Other producers and exporters have experimented with similar ideas faithfully recreating wonderful Belouch rugs, Kurdish designs, countless Caucasian design and recently there has been a lot of interest in creating quality rugs with antique North African tribal designs. And in further explorations, producers have experimented in using non-carpet textile sources to create new carpet designs. So we have Kaitag embroidery rugs, Ikat rugs, Suzani rugs, Uzbek embroidery rugs and others! These new rugs are such masterpieces that we like to boast that these are “new rugs that antique tribal rug collectors like to own”! This boastful claim is actually true as I have sold many of our new rugs to antique rug collectors!

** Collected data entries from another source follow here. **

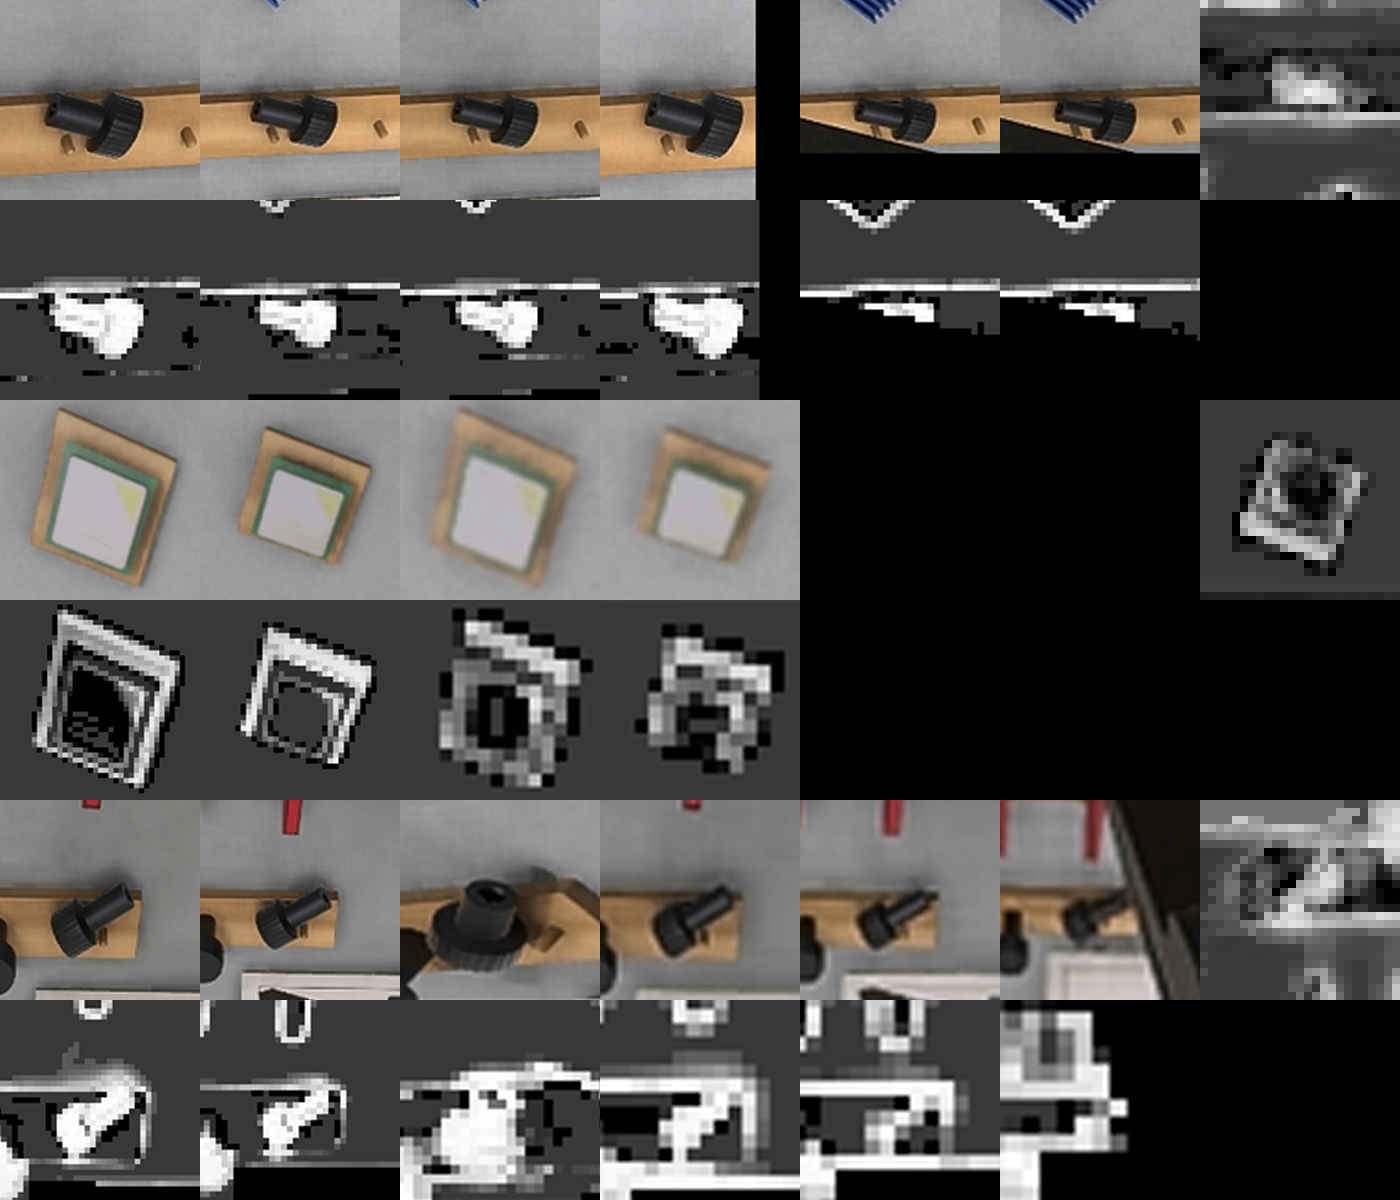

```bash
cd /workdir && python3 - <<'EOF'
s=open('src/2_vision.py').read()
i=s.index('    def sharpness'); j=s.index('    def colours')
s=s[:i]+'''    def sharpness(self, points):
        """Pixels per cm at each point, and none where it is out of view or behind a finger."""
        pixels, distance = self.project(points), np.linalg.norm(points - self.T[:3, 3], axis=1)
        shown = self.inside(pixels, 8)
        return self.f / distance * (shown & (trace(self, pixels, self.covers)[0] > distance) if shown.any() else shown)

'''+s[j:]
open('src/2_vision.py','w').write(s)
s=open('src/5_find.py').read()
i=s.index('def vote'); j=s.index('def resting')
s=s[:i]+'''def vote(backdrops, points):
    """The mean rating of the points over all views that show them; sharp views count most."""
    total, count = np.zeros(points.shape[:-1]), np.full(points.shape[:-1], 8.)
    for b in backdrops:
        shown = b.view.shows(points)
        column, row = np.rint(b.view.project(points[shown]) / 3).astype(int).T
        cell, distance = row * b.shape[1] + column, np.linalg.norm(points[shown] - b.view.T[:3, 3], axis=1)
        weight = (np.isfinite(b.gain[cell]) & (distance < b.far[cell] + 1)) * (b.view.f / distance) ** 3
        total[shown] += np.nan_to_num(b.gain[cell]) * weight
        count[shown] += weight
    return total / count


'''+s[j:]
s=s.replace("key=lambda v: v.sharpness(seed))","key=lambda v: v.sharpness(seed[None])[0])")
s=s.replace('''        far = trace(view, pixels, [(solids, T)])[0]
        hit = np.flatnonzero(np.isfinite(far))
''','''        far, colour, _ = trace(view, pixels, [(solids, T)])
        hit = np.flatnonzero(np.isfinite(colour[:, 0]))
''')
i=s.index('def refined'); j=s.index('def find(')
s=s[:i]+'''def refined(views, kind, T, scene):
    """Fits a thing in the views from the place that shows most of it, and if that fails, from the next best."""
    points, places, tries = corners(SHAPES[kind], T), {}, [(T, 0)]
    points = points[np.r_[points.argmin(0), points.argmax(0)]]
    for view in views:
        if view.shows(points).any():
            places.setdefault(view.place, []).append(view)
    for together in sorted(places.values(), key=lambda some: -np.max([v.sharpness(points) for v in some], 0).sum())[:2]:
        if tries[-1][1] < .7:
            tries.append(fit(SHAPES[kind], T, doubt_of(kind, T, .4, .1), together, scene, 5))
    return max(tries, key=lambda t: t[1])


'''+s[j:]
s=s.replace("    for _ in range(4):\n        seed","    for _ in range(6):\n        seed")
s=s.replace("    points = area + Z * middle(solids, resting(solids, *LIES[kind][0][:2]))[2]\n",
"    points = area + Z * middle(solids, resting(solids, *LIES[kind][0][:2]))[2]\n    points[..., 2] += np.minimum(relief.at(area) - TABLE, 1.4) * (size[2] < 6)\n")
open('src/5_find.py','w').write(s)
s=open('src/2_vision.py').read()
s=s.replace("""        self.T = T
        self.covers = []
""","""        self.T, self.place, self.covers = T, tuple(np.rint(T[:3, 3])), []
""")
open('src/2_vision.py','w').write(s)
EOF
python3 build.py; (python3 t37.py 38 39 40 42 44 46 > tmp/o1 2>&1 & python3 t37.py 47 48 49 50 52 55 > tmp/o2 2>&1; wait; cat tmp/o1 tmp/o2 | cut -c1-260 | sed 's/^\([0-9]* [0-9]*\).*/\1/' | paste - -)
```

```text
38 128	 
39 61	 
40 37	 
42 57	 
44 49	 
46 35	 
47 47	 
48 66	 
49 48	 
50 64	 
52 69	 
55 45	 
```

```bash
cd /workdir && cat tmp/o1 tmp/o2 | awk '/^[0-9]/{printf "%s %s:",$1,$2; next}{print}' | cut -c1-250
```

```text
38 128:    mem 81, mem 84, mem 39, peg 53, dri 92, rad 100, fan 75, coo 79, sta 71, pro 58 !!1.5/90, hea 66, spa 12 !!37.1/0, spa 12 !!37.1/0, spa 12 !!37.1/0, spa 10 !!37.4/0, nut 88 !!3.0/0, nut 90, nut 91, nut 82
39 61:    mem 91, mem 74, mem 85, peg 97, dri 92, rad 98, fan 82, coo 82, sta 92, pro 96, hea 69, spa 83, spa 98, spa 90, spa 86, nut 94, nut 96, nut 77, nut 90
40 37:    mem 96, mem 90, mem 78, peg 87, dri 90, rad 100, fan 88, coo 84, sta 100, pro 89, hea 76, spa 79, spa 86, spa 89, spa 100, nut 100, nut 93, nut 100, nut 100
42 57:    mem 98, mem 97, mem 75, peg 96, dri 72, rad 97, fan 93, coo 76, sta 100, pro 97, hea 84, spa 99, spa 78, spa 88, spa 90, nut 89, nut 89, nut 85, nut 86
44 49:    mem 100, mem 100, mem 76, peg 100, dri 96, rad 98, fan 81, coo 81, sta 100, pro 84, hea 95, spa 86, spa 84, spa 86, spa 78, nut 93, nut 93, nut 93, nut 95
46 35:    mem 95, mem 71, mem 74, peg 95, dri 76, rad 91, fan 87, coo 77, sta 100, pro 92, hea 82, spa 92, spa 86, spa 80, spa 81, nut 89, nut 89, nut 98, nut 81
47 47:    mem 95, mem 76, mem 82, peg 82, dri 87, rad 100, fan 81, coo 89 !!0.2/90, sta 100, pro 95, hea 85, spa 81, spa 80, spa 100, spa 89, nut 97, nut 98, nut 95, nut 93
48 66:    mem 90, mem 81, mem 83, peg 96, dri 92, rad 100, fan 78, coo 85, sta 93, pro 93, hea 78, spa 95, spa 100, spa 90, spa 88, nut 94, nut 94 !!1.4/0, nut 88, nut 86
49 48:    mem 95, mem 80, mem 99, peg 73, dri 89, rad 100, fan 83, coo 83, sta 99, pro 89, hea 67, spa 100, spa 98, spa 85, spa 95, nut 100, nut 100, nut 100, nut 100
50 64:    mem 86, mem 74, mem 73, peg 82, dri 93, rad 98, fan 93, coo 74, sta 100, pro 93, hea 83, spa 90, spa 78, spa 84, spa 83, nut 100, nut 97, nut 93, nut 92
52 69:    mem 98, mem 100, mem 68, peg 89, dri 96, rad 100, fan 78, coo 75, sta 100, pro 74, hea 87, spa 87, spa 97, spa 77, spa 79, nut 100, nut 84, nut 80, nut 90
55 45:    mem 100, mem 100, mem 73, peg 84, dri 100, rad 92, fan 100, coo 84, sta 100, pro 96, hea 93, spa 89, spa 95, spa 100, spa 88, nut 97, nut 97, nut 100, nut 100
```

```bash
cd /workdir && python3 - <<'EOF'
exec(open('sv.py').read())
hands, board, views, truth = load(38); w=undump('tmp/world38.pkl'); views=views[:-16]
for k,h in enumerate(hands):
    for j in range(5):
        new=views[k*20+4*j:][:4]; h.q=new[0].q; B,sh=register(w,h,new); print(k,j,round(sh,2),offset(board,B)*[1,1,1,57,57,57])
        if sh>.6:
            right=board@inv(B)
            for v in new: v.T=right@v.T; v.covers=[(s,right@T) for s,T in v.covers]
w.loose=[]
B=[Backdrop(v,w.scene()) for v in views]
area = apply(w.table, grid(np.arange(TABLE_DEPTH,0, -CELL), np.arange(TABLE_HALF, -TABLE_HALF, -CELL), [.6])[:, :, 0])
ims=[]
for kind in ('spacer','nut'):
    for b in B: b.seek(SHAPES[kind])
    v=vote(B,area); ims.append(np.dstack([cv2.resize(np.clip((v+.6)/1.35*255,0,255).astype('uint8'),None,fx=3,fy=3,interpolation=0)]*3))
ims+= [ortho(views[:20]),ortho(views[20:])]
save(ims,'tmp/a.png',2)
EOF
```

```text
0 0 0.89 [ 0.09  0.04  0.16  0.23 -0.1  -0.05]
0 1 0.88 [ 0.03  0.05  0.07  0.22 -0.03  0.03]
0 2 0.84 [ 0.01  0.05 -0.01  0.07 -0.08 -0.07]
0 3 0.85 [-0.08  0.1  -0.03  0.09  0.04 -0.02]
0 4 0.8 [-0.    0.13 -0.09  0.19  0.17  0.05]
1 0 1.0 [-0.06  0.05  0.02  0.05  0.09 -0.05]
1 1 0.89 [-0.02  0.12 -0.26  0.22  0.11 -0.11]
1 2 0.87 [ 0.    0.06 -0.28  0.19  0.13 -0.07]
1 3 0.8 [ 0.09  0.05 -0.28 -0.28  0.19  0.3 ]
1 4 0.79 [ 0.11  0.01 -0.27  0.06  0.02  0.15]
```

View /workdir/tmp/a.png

Thanks for reading this too brief foray into the wonders of tribal style rugs inspired by the nomadic artisans. If in the Bay Area, please stop by our San Francisco showroom to check out some of these wonderful rugs that being made today. And don’t take these rugs for granted! Fewer and fewer people are interested in weaving rugs today. Younger generations in Persia, Turkey, India, Afghanistan and elsewhere are no longer going into the skilled craft of weaving. Perhaps in 20 years from now, hand woven rugs will be as scarce as the ill fated dodo bird? In any event, it is an honor to be able to sell these incredible rugs today!